L’éducation comme solution

Il est impératif que les forces armées nigérianes libèrent tous les mineurs détenus arbitrairement et mettent un terme aux autres violations qui semblent destinées à punir des milliers d’enfants. Un engagement en faveur de l’éducation et du rétablissement psycho-social des enfants pourrait ouvrir une nouvelle voie dans le nord-est du pays.

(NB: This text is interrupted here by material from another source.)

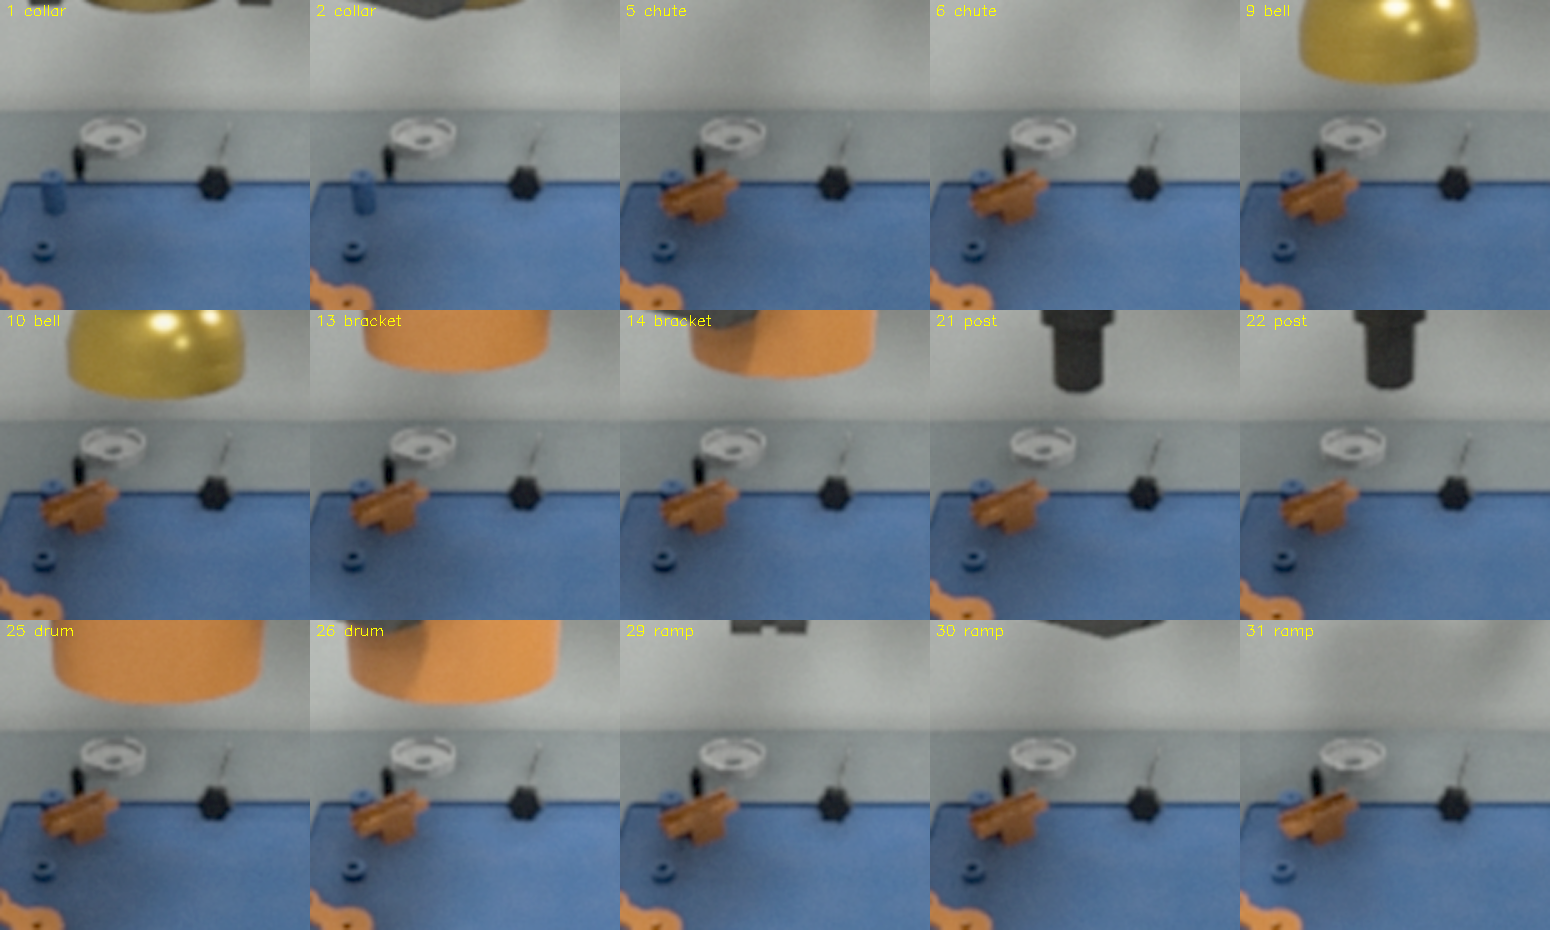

En effet, le manque d'accès à l’éducation dans cette région est important. Environ 25% seulement des enfants de l'État de Borno sont scolarisés. Dans certains endroits, les écoles ne sont pas accessibles. Dans d'autres, ce sont d’autres facteurs qui privent la plupart des enfants d'une éducation : la distance nécessaire pour se rendre à l'école, les coûts, les conditions de déplacement qui poussent les enfants au travail, et la détention militaire prolongée des enfants ou de leurs parents. On note également que même pour les enfants déplacés qui sont à l'école, et en particulier ceux qui fréquentent les écoles des camps de personnes déplacées, le droit à l'éducation n'est souvent pas respecté. En effet, les classes accueillent un nombre énorme d'élèves, les enseignants ne se présentent pas régulièrement, ce qui limite alors l’enseignement.

 

En France, nous poursuivons nos actions de plaidoyer auprès de nos institutions, afin qu’elles usent de leur influence auprès de leurs homologues nigérians et du président Muhammadu Buhari pour empêcher la poursuite de ces pratiques criminelles. Il est urgent de libérer, à l'exception de rares cas, tous les enfants détenus dans les prisons et centres liées au conflit dans le nord-est du Nigéria. En parallèle, la promotion de l'accès à l'éducation auprès des enfants déjà victimes des crimes perpétrés par Boko Haram doit s’accélérer. Les frais de scolarité et tous les autres coûts liés à la scolarité doivent être supprimés et la mise en place de programmes psychosociaux adaptés aux besoins de ces enfants et accessibles de manière équitable ne doit plus se faire attendre.